Что подобно Слову Твоему, Господу нашему, вечно пребывающему в Себе, нестареющему и все обновляющему! Я говорил: “Пусть умолкнут волнения плоти и все представления о земле, воде и воздухе, пусть умолкнет само небо и сама душа, пусть выйдет она из себя, забыв о себе; пусть умолкнут сны и воображения, всякий язык, всякий знак, все возникающее и преходящее, что может сказать о себе: “Не мы создали себя, но Тот, Кто живет вечно”; и вот, в наступившей тишине заговорит Он Сам, один, не через них, а от Себя. Да услышим слово Его не из плотских уст, не в ангельских напевах, не в грохоте бури, не в притчах и подобиях, а от Него Самого, любимого нами в творениях Его, услышим так, как слышали сейчас, когда, оставив самих себя, духом прикоснулись к вечной Премудрости. О, если бы это мгновение могло продлиться! Если бы все низшее исчезло, и она одна восхитила бы и объяла глубокой радостью своих созерцателей! Не это ли жизнь вечная? Не об этом ли мы воздыхали, читая: “Войди в радость господина твоего” (Мф. XXV, 21)? И когда это будет? Не тогда ли, когда “не все мы умрем, но все изменимся” (I Кор. XV, 51)?
Так говорил я; возможно, слова были другими, но Ты знаешь, Господи, что в тот день ничтожным казался нам весь этот мир с его жалкими наслаждениями, и мать отвечала мне: “Сын мой! Зачем мне эта жизнь? Какие мирские надежды удерживают меня здесь? Было только одно, почему я хотела задержаться в этой жизни: прежде, чем умереть, я хотела увидеть тебя православным христианином. Но Господь даровал мне большее: дал увидеть тебя смиренным рабом Его, презревшим земное счастье. Что же еще? Что мне здесь делать?”
Глава XI
Уже не вспомню, что я ответил ей, но не прошло и пяти дней, и она слегла в лихорадке.
В один из этих дней она на короткое время лишилась чувств, а, придя в себя, спросила у меня и брата, стоявшего рядом: “Где я была?” Затем, увидев глубокую скорбь нашу, добавила: “Здесь похороните мать вашу”. Я молчал: слезы душили меня. Брат, желая ее утешить, что-то сказал насчет того, что ей следует потерпеть, дабы, если и умереть, то умереть на родной земле.

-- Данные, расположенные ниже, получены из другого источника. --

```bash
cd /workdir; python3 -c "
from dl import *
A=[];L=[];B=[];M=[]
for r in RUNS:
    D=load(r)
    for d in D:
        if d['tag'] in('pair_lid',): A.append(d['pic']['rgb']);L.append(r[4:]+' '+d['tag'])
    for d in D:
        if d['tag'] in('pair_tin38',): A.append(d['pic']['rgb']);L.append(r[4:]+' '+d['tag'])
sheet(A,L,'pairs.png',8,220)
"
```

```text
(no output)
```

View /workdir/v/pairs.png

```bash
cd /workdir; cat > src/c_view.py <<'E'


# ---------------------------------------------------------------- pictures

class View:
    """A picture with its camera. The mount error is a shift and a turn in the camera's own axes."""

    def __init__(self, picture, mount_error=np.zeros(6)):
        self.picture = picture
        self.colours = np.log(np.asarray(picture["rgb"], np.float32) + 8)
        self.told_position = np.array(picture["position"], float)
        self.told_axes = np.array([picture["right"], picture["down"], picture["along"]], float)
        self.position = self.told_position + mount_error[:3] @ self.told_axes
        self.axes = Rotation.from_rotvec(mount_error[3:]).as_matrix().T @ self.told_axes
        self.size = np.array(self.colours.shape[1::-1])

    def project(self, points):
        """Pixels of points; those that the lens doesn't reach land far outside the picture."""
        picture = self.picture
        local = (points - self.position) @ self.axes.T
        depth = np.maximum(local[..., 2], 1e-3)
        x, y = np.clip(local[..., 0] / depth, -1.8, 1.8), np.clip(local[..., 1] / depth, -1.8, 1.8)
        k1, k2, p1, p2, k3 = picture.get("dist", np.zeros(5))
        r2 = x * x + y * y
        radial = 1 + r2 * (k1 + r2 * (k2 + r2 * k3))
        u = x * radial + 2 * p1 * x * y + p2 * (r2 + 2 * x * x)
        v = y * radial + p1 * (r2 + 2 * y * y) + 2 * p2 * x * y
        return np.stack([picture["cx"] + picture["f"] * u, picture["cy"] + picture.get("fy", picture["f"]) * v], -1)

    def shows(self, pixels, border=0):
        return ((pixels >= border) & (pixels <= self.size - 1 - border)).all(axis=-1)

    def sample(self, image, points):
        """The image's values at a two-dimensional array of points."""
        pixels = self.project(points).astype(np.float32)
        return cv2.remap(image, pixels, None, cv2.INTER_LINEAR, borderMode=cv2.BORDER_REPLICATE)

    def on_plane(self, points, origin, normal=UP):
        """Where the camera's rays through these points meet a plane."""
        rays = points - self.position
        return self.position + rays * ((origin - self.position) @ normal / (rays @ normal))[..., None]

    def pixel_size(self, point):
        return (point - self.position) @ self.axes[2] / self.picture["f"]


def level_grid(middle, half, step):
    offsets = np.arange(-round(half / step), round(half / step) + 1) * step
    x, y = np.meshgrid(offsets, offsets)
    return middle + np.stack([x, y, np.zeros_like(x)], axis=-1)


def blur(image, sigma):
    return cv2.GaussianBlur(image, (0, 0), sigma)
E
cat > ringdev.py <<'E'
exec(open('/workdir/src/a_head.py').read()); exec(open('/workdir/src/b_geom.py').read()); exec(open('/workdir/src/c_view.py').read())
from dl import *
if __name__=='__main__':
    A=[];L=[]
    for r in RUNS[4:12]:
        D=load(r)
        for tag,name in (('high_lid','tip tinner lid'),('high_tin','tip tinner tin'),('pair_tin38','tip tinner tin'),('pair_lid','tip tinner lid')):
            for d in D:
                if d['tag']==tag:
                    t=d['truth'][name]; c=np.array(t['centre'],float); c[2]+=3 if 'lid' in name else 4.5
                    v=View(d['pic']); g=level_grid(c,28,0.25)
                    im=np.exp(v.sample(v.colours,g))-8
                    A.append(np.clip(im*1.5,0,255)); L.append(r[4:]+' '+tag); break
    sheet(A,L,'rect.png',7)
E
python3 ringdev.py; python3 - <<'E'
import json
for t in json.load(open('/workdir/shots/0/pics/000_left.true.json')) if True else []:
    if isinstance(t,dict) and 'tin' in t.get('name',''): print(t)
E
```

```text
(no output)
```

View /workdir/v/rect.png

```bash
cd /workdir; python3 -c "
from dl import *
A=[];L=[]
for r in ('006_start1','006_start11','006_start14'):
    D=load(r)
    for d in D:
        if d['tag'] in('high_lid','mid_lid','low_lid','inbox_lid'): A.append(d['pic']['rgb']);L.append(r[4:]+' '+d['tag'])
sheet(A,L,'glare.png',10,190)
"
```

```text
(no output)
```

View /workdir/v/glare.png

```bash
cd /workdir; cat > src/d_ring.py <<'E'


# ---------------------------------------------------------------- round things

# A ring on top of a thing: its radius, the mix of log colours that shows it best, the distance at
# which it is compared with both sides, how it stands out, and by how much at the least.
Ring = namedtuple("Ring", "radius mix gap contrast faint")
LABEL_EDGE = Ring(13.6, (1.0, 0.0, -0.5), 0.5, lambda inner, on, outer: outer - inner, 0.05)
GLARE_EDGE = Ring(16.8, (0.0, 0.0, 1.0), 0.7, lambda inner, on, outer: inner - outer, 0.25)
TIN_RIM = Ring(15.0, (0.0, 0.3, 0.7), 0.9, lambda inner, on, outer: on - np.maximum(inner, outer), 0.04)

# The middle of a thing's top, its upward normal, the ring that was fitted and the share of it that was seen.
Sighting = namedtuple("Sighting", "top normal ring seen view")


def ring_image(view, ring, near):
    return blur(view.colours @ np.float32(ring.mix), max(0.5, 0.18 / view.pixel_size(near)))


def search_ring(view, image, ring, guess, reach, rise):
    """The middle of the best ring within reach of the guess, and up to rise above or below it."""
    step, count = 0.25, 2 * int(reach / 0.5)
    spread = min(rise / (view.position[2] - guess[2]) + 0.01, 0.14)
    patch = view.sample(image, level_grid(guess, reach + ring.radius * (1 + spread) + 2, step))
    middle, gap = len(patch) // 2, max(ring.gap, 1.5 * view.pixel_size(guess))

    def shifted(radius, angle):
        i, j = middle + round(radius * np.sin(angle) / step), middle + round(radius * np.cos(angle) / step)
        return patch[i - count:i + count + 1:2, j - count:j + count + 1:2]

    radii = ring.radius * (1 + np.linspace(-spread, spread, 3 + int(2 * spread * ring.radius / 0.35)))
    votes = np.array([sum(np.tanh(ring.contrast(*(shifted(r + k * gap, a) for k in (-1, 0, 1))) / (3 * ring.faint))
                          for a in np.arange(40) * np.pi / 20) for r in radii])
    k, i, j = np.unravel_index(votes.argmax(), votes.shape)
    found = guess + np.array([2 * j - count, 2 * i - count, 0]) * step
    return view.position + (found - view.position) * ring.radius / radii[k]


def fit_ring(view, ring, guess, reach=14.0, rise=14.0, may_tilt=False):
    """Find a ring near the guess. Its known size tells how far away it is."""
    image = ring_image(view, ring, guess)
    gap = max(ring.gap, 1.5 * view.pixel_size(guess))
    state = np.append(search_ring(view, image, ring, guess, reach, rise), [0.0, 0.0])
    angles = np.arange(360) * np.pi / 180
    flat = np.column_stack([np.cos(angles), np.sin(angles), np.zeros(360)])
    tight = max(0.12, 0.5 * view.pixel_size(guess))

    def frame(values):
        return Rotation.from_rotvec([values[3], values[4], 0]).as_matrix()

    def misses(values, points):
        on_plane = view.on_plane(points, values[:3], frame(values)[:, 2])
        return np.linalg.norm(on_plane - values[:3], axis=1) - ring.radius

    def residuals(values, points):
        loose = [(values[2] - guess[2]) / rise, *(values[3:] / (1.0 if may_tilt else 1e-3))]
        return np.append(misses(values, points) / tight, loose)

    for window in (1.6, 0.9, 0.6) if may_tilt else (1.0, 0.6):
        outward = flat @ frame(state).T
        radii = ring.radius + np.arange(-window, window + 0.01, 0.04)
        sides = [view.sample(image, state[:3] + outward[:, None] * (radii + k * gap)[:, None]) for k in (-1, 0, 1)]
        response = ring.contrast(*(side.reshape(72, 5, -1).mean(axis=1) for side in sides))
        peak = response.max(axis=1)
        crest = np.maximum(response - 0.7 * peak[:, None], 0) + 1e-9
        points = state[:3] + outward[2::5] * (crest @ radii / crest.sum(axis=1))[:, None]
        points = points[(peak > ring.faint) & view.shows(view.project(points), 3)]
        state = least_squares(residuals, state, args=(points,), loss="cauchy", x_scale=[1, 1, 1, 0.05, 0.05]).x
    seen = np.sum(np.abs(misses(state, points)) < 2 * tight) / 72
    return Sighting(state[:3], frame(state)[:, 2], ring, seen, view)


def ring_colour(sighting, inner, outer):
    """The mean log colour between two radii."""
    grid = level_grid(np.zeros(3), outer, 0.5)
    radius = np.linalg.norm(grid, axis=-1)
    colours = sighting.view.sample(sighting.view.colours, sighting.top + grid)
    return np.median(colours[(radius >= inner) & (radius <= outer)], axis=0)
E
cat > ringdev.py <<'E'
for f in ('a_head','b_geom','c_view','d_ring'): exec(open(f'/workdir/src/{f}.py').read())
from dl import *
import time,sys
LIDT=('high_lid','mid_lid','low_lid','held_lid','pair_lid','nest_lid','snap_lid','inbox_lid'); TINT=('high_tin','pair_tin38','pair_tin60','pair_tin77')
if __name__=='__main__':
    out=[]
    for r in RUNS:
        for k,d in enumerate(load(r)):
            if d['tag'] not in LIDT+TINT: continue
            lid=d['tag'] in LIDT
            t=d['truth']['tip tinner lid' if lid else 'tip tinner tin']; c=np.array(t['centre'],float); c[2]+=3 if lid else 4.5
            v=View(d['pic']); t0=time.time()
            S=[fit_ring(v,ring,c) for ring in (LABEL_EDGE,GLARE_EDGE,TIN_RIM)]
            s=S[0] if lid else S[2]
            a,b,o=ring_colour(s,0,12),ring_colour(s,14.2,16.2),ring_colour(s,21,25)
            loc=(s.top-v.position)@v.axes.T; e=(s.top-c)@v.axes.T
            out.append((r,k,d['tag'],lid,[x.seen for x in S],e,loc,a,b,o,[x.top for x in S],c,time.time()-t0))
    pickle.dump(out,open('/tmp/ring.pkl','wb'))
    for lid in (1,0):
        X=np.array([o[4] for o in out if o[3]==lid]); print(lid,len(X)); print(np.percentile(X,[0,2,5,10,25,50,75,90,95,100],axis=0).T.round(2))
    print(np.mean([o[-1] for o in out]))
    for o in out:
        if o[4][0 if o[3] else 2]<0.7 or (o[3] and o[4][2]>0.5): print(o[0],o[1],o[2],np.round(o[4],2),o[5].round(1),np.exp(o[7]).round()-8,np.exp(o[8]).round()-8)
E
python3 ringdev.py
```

Мать встревожилась за него, сказав мне: “Что он говорит?”, а затем прибавила: “Не беспокойтесь о теле, похороните где придется. Об одном прошу, поминайте меня у алтаря Господня”. После этих слов она умолкла, страдая от усиливающейся болезни. Я же, думая о дарах Твоих, которыми Ты одаряешь сердца верных, радовался и благодарил Тебя: я ведь хорошо помнил, как некогда волновалась она о своем погребении, все предусмотрела и приготовила себе место рядом с могилой мужа. Жили они в мире и согласии, и она, по человеческой слабости, мечтала еще о добавке, чтобы люди говорили: “Вот судьба! Столько лет она провела вдали от дома, а теперь вернулась, и прах ее смешался с прахом супруга”. Я не знал, когда по благости Твоей ослабело в сердце ее это суетное желание. Я радовался и удивлялся, видя это, хотя еще в тех словах, сказанных матерью у окна: “Что мне здесь делать?” уже читалось безразличие к тому, где и как ей умереть.
Уже гораздо позже я случайно узнал, что незадолго до смерти она, беседуя с моими друзьями, говорила о презрении к жизни и о благе смерти. Они, придя в изумление от ее мужества, ниспосланного Тобою, спросили ее, неужто ей не жалко быть погребенной в чужом городе, вдали от дома. “Ничто не далеко от Господа, – ответствовала она, – неужто при конце мира Он не вспомнит, где меня воскресить?”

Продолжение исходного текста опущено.